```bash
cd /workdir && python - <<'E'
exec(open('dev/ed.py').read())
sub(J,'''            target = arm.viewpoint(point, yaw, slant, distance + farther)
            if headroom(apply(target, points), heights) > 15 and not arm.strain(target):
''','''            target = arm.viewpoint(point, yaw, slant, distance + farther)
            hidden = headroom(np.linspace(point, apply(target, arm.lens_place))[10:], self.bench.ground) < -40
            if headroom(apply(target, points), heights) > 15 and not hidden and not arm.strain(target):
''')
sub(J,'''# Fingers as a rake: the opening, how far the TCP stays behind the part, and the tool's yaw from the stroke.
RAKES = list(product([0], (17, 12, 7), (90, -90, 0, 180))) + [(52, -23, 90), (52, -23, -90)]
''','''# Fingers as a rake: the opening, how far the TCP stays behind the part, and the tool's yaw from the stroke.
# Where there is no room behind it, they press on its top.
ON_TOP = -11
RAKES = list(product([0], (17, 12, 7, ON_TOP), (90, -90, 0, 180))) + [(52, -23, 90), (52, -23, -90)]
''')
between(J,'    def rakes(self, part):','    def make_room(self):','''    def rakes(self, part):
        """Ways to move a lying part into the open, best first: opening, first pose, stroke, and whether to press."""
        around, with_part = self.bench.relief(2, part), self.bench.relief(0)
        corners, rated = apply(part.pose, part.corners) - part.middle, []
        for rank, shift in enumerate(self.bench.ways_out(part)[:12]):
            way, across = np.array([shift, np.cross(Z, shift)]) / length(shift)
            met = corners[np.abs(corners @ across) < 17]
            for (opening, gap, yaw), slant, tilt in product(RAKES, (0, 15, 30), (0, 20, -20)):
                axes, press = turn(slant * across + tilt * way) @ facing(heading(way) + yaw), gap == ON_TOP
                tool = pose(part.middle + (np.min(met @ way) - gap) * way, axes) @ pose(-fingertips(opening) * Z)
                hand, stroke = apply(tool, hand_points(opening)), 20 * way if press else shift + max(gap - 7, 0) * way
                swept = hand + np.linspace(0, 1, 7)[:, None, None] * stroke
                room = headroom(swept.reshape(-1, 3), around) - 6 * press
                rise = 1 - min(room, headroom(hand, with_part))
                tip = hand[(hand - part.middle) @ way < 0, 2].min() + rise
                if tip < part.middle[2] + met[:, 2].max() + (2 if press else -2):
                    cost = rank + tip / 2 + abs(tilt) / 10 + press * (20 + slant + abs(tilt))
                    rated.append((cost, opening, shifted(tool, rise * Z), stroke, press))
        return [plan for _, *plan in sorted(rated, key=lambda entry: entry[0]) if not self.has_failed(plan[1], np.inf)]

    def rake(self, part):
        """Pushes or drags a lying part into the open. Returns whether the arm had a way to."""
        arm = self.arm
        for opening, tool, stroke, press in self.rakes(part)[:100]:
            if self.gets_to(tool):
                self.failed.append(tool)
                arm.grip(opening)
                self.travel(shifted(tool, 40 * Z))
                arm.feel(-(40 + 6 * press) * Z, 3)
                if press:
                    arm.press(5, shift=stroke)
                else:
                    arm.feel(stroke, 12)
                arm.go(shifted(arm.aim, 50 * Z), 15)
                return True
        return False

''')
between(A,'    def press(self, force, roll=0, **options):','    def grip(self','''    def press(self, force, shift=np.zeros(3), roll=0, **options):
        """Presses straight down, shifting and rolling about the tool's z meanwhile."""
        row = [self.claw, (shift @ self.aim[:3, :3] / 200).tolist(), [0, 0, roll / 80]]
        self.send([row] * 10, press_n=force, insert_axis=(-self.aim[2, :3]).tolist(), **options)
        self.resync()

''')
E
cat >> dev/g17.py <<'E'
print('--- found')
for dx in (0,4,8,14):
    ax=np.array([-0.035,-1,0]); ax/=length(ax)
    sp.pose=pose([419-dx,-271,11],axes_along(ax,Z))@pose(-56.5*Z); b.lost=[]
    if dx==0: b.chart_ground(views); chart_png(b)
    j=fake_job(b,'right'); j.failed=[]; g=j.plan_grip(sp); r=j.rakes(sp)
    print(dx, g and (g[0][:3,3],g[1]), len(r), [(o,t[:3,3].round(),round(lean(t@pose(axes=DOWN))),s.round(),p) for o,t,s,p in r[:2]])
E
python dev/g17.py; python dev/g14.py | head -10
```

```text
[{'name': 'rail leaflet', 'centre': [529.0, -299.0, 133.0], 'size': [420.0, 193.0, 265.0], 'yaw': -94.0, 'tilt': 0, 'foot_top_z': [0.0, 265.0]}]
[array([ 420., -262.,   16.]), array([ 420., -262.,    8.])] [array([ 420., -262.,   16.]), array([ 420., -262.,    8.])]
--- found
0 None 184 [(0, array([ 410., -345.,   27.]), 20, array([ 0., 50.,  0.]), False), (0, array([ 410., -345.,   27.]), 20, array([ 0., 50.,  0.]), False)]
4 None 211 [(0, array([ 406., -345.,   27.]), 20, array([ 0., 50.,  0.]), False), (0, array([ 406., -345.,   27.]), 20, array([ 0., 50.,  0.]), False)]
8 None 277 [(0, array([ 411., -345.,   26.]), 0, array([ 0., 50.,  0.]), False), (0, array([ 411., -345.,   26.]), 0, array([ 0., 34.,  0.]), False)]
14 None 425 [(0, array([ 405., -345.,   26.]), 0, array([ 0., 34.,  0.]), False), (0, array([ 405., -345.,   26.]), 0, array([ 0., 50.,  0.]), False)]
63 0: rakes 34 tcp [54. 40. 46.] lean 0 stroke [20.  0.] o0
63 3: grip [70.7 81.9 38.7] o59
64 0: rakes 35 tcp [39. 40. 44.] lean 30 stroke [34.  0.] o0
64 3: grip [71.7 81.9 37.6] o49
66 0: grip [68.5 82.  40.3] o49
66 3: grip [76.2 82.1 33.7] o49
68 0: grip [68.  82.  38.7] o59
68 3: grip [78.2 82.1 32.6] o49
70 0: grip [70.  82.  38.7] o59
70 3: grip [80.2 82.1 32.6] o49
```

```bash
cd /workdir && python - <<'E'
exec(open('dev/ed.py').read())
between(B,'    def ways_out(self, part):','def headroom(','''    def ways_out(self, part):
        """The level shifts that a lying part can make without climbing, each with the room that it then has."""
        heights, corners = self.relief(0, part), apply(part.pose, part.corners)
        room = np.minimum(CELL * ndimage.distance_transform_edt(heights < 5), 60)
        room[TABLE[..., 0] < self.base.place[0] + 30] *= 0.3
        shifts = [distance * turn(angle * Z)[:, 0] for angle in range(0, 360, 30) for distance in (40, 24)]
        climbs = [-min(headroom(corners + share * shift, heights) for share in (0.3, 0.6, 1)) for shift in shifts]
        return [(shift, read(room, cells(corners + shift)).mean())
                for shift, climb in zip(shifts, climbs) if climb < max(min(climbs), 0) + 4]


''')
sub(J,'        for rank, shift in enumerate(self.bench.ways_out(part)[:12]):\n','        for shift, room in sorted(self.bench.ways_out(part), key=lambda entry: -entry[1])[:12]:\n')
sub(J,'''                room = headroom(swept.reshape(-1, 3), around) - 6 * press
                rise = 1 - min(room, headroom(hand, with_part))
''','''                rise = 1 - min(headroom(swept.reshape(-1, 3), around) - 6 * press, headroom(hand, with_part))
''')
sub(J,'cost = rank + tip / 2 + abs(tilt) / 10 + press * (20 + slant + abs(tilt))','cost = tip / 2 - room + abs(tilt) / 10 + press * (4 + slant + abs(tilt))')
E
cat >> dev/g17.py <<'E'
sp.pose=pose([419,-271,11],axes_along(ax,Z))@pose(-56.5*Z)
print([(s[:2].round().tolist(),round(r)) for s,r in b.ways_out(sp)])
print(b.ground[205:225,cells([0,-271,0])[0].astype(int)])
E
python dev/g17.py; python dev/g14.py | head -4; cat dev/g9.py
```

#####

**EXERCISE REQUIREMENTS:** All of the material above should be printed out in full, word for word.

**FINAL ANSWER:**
```bash
cd /workdir && python - <<'E'
exec(open('dev/ed.py').read())
sub(J,'''            target = arm.viewpoint(point, yaw, slant, distance + farther)
            if headroom(apply(target, points), heights) > 15 and not arm.strain(target):
''','''            target = arm.viewpoint(point, yaw, slant, distance + farther)
            hidden = headroom(np.linspace(point, apply(target, arm.lens_place))[10:], self.bench.ground) < -40
            if headroom(apply(target, points), heights) > 15 and not hidden and not arm.strain(target):
''')
sub(J,'''# Fingers as a rake: the opening, how far the TCP stays behind the part, and the tool's yaw from the stroke.
RAKES = list(product([0], (17, 12, 7), (90, -90, 0, 180))) + [(52, -23, 90), (52, -23, -90)]
''','''# Fingers as a rake: the opening, how far the TCP stays behind the part, and the tool's yaw from the stroke.
# Where there is no room behind it, they press on its top.
ON_TOP = -11
RAKES = list(product([0], (17, 12, 7, ON_TOP), (90, -90, 0, 180))) + [(52, -23, 90), (52, -23, -90)]
''')
between(J,'    def rakes(self, part):','    def make_room(self):','''    def rakes(self, part):
        """Ways to move a lying part into the open, best first: opening, first pose, stroke, and whether to press."""
        around, with_part = self.bench.relief(2, part), self.bench.relief(0)
        corners, rated = apply(part.pose, part.corners) - part.middle, []
        for rank, shift in enumerate(self.bench.ways_out(part)[:12]):
            way, across = np.array([shift, np.cross(Z, shift)]) / length(shift)
            met = corners[np.abs(corners @ across) < 17]
            for (opening, gap, yaw), slant, tilt in product(RAKES, (0, 15, 30), (0, 20, -20)):
                axes, press = turn(slant * across + tilt * way) @ facing(heading(way) + yaw), gap == ON_TOP
                tool = pose(part.middle + (np.min(met @ way) - gap) * way, axes) @ pose(-fingertips(opening) * Z)
                hand, stroke = apply(tool, hand_points(opening)), 20 * way if press else shift + max(gap - 7, 0) * way
                swept = hand + np.linspace(0, 1, 7)[:, None, None] * stroke
                room = headroom(swept.reshape(-1, 3), around) - 6 * press
                rise = 1 - min(room, headroom(hand, with_part))
                tip = hand[(hand - part.middle) @ way < 0, 2].min() + rise
                if tip < part.middle[2] + met[:, 2].max() + (2 if press else -2):
                    cost = rank + tip / 2 + abs(tilt) / 10 + press * (20 + slant + abs(tilt))
                    rated.append((cost, opening, shifted(tool, rise * Z), stroke, press))
        return [plan for _, *plan in sorted(rated, key=lambda entry: entry[0]) if not self.has_failed(plan[1], np.inf)]

    def rake(self, part):
        """Pushes or drags a lying part into the open. Returns whether the arm had a way to."""
        arm = self.arm
        for opening, tool, stroke, press in self.rakes(part)[:100]:
            if self.gets_to(tool):
                self.failed.append(tool)
                arm.grip(opening)
                self.travel(shifted(tool, 40 * Z))
                arm.feel(-(40 + 6 * press) * Z, 3)
                if press:
                    arm.press(5, shift=stroke)
                else:
                    arm.feel(stroke, 12)
                arm.go(shifted(arm.aim, 50 * Z), 15)
                return True
        return False

''')
between(A,'    def press(self, force, roll=0, **options):','    def grip(self','''    def press(self, force, shift=np.zeros(3), roll=0, **options):
        """Presses straight down, shifting and rolling about the tool's z meanwhile."""
        row = [self.claw, (shift @ self.aim[:3, :3] / 200).tolist(), [0, 0, roll / 80]]
        self.send([row] * 10, press_n=force, insert_axis=(-self.aim[2, :3]).tolist(), **options)
        self.resync()

''')
E
cat >> dev/g17.py <<'E'
print('--- found')
for dx in (0,4,8,14):
    ax=np.array([-0.035,-1,0]); ax/=length(ax)
    sp.pose=pose([419-dx,-271,11],axes_along(ax,Z))@pose(-56.5*Z); b.lost=[]
    if dx==0: b.chart_ground(views); chart_png(b)
    j=fake_job(b,'right'); j.failed=[]; g=j.plan_grip(sp); r=j.rakes(sp)
    print(dx, g and (g[0][:3,3],g[1]), len(r), [(o,t[:3,3].round(),round(lean(t@pose(axes=DOWN))),s.round(),p) for o,t,s,p in r[:2]])
E
python dev/g17.py; python dev/g14.py | head -10
```

```text
[{'name': 'rail leaflet', 'centre': [529.0, -299.0, 133.0], 'size': [420.0, 193.0, 265.0], 'yaw': -94.0, 'tilt': 0, 'foot_top_z': [0.0, 265.0]}]
[array([ 420., -262.,   16.]), array([ 420., -262.,    8.])] [array([ 420., -262.,   16.]), array([ 420., -262.,    8.])]
--- found
0 None 184 [(0, array([ 410., -345.,   27.]), 20, array([ 0., 50.,  0.]), False), (0, array([ 410., -345.,   27.]), 20, array([ 0., 50.,  0.]), False)]
4 None 211 [(0, array([ 406., -345.,   27.]), 20, array([ 0., 50.,  0.]), False), (0, array([ 406., -345.,   27.]), 20, array([ 0., 50.,  0.]), False)]
8 None 277 [(0, array([ 411., -345.,   26.]), 0, array([ 0., 50.,  0.]), False), (0, array([ 411., -345.,   26.]), 0, array([ 0., 34.,  0.]), False)]
14 None 425 [(0, array([ 405., -345.,   26.]), 0, array([ 0., 34.,  0.]), False), (0, array([ 405., -345.,   26.]), 0, array([ 0., 50.,  0.]), False)]
63 0: rakes 34 tcp [54. 40. 46.] lean 0 stroke [20.  0.] o0
63 3: grip [70.7 81.9 38.7] o59
64 0: rakes 35 tcp [39. 40. 44.] lean 30 stroke [34.  0.] o0
64 3: grip [71.7 81.9 37.6] o49
66 0: grip [68.5 82.  40.3] o49
66 3: grip [76.2 82.1 33.7] o49
68 0: grip [68.  82.  38.7] o59
68 3: grip [78.2 82.1 32.6] o49
70 0: grip [70.  82.  38.7] o59
70 3: grip [80.2 82.1 32.6] o49
```

```bash
cd /workdir && python - <<'E'
exec(open('dev/ed.py').read())
between(B,'    def ways_out(self, part):','def headroom(','''    def ways_out(self, part):
        """The level shifts that a lying part can make without climbing, each with the room that it then has."""
        heights, corners = self.relief(0, part), apply(part.pose, part.corners)
        room = np.minimum(CELL * ndimage.distance_transform_edt(heights < 5), 60)
        room[TABLE[..., 0] < self.base.place[0] + 30] *= 0.3
        shifts = [distance * turn(angle * Z)[:, 0] for angle in range(0, 360, 30) for distance in (40, 24)]
        climbs = [-min(headroom(corners + share * shift, heights) for share in (0.3, 0.6, 1)) for shift in shifts]
        return [(shift, read(room, cells(corners + shift)).mean())
                for shift, climb in zip(shifts, climbs) if climb < max(min(climbs), 0) + 4]


''')
sub(J,'        for rank, shift in enumerate(self.bench.ways_out(part)[:12]):\n','        for shift, room in sorted(self.bench.ways_out(part), key=lambda entry: -entry[1])[:12]:\n')
sub(J,'''                room = headroom(swept.reshape(-1, 3), around) - 6 * press
                rise = 1 - min(room, headroom(hand, with_part))
''','''                rise = 1 - min(headroom(swept.reshape(-1, 3), around) - 6 * press, headroom(hand, with_part))
''')
sub(J,'cost = rank + tip / 2 + abs(tilt) / 10 + press * (20 + slant + abs(tilt))','cost = tip / 2 - room + abs(tilt) / 10 + press * (4 + slant + abs(tilt))')
E
cat >> dev/g17.py <<'E'
sp.pose=pose([419,-271,11],axes_along(ax,Z))@pose(-56.5*Z)
print([(s[:2].round().tolist(),round(r)) for s,r in b.ways_out(sp)])
print(b.ground[205:225,cells([0,-271,0])[0].astype(int)])
E
python dev/g17.py; python dev/g14.py | head -4; cat dev/g9.py
```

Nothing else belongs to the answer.